経営者が行うべき重要な仕事のひとつが、従業員の教育です。
1人前に仕事をしてもらえるようになるために、さらに上のレベルの仕事をしてもらえるようになるために、大切なことです。
こうした教育は、OJTで行われる時もあれば、外部研修という形で行われることもあります。
今日は、この外部研修についてのお話です。
ある社員が入社しました。
社長としてはすごく期待をしていたので、いろいろと外部研修を受けてもらいました。中には高額のものもありましたが、これからを担ってくれる逸材ということで期待をして受けさせました。
ところが…。
入社して6ヶ月程度たったある日、ちょうど研修も一通り終えて、これから学んだことを活かしてガンガンと働いてもらおうと思っていたら、本人から退職届が出てきました…。
社長は激怒、この間に受けさせた研修費用総額50万円を返金させろと総務担当者に命令したわけです…。
この返金請求が正当がどうかというのが今日のテーマです。
答えから言えば、定義次第でクロ(完全違法)かグレー(微妙)に分かれるというところです。
(1)原則クロ
以下のようにしっかり定義してあってもクロです。
入社以降2年を経過しないで自己都合退職する者について、在職時に会社が費用を負担した研修があった場合には、その要した費用を返金させる。
これは、労働基準法における、強制労働に該当するというのが一般的な見解です。
2年未満で自己都合退職すれば、研修費用を自己負担しなくてはならなくなるわけです。会社がかけた研修費用が多額の場合には、実質返金が不可能と言うケースもあり、そうなると、自己都合退職が2年間できないことになってしまいます。
こうなると、2年間はそこで働くことしかできないため、結果的には強制労働を強いているに等しいということになってしまうわけです。
強制労働を禁止した理由の一つである、丁稚奉公と同じ状況になってしまうわけです。
(2)グレーなケース
グレーなケースは以下のようなケースです。グレーというのは、現状、お咎めなく運用されているが、実態はあまりクロのケースと変わらないので、前提条件が少し変わっただけで違法とされる可能性があるという意味です。
・研修への参加は自由意志(不参加を不利益取り扱いしない)
・研修費用は貸付
・研修終了後、一定期間勤務によって返済を免除
(あるいは返済額相当を給与に上乗せ)
看護師学校の費用を負担してあげて、お礼勤務的に運用されているのがこのパターンです。
ポイントとなるのは、研修への参加が自由意思であることです。
当然、自分が負担することになるかもしれない研修であれば、本人に参加するかどうかの決定権がないとおかしいことになります。
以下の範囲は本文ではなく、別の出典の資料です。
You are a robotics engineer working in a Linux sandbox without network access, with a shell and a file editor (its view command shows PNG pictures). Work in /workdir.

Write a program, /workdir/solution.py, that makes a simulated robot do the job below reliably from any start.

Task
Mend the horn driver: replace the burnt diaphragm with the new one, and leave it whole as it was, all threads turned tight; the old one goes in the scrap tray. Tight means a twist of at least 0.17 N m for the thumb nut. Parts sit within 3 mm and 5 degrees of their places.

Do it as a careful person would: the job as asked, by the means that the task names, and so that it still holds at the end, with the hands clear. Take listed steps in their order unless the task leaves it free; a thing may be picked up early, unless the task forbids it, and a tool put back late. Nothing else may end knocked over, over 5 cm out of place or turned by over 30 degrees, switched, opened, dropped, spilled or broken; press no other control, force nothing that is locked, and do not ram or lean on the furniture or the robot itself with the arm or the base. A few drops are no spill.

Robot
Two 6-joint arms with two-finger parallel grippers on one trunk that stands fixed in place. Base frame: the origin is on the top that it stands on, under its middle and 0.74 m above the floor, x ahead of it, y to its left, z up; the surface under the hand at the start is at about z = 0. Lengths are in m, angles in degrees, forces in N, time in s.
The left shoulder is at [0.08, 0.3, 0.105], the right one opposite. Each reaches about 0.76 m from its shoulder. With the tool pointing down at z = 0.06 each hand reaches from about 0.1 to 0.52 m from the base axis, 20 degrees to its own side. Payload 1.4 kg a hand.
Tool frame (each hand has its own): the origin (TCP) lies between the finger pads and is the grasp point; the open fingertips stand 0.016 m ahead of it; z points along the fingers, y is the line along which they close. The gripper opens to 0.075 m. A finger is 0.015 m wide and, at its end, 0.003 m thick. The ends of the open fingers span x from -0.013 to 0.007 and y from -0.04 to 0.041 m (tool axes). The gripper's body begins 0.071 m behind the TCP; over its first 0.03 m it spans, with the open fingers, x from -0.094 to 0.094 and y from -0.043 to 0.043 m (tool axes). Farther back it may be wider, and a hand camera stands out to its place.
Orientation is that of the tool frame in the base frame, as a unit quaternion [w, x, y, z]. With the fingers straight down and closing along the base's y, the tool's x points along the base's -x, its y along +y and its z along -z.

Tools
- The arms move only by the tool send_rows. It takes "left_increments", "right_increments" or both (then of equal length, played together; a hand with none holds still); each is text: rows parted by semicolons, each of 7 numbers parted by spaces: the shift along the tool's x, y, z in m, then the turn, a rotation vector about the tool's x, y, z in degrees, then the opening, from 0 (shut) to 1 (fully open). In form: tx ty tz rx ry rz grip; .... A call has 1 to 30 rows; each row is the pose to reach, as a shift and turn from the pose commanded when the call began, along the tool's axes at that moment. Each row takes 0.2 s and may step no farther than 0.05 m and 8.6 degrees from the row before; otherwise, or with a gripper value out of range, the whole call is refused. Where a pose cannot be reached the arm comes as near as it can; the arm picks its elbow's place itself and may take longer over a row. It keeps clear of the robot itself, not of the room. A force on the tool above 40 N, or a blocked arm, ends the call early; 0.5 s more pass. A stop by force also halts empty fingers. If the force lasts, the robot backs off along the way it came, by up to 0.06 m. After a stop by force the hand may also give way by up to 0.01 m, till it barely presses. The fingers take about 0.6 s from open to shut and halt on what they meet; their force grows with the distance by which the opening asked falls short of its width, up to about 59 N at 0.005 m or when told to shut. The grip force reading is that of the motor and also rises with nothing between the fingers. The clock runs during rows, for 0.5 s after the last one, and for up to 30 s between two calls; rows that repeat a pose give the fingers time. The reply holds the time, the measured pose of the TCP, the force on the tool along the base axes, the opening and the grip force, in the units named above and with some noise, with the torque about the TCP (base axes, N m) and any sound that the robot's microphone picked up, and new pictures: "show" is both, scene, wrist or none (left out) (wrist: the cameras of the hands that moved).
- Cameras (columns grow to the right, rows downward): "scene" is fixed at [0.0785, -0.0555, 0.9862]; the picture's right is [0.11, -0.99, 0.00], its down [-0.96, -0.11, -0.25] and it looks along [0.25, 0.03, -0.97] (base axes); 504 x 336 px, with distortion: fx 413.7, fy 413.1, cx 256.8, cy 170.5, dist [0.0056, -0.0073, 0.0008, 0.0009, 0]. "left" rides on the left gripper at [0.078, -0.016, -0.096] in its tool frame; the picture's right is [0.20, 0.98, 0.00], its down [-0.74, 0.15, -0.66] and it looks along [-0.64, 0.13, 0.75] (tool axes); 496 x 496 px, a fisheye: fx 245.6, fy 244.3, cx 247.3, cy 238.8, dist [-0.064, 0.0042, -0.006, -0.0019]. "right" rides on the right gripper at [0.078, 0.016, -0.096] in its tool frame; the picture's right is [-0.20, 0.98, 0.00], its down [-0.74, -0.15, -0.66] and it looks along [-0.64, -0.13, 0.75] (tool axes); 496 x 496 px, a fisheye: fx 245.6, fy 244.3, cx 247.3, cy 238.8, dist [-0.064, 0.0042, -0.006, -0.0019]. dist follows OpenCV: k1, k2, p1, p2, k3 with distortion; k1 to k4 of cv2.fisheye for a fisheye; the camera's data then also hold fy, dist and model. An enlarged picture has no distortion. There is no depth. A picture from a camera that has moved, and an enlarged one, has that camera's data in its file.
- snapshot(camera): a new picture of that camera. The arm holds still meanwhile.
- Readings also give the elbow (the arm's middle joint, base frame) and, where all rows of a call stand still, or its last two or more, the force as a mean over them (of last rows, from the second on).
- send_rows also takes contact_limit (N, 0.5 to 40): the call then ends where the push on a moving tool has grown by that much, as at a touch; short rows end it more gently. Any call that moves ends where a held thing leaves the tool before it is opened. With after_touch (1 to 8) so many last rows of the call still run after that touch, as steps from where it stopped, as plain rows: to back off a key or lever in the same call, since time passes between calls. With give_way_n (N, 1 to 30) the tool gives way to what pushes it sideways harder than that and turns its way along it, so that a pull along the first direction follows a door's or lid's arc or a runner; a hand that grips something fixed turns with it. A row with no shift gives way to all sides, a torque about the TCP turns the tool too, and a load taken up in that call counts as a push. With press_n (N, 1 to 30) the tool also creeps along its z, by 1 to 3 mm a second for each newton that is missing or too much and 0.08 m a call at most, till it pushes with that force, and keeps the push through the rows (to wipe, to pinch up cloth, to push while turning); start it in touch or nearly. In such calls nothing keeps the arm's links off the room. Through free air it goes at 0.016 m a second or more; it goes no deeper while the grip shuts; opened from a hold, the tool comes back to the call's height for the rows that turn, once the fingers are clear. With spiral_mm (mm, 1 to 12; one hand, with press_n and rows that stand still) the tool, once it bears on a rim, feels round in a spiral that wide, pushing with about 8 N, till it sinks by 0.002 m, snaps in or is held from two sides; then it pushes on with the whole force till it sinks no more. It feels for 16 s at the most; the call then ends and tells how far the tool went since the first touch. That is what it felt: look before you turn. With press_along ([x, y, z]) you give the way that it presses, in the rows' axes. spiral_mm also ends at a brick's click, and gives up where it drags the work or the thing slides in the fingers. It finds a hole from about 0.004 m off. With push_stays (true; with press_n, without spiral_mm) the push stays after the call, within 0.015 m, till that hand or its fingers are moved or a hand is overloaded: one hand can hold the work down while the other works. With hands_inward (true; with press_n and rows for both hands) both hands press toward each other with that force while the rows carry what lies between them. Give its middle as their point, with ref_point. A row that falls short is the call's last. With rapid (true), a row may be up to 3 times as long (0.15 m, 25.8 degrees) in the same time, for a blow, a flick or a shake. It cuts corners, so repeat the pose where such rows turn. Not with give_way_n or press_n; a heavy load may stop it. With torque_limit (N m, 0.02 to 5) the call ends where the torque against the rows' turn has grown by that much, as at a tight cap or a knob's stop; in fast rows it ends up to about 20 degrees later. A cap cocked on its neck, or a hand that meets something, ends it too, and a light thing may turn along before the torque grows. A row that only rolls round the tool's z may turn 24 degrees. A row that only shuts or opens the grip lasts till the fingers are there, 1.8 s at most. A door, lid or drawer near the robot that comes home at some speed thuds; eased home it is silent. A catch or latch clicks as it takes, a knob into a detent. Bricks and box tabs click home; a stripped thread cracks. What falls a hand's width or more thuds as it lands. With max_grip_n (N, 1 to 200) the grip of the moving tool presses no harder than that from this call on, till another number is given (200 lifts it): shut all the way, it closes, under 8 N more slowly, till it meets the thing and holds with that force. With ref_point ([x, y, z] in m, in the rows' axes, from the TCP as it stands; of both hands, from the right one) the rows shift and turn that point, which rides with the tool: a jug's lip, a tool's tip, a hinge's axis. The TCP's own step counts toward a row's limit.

そして、研修費用はその場で与えるのではなく、とりあえず貸付で、その後返済してもらうというスタイルをとります。
『与えたものを取り返す』のと『貸しておいて返してもらう』のでは当然ハードルが全く違います。
返済を免除する際は、それが賞与に該当するといった考え方もあるようで、実務上の取扱いはそれぞれの管轄機関への確認が必要ですが、この流れであれば、
『会社が指定する研修については、自分の意思で受けたい場合、研修の費用を会社が貸してくれて、その上その後も継続して勤務していたら返さなくて良いと言ってくれる』
労働者にとって素晴らしい制度になってしまうわけです。
(3)まとめ
ポイントは『受講が強制ではないこと』『貸付→返済免除』の二つです。
受講が強制でなければ、『営業職については』等と限定することもかまいません。
ですから、今回のこの社長のケースでは、入社直後の社員に会社命令で受講指示のあった研修を断ることなどできず受講は半強制であったと思われ、貸付→返済免除の流れも説明していなかったので、研修費用を返還させることは難しいでしょう。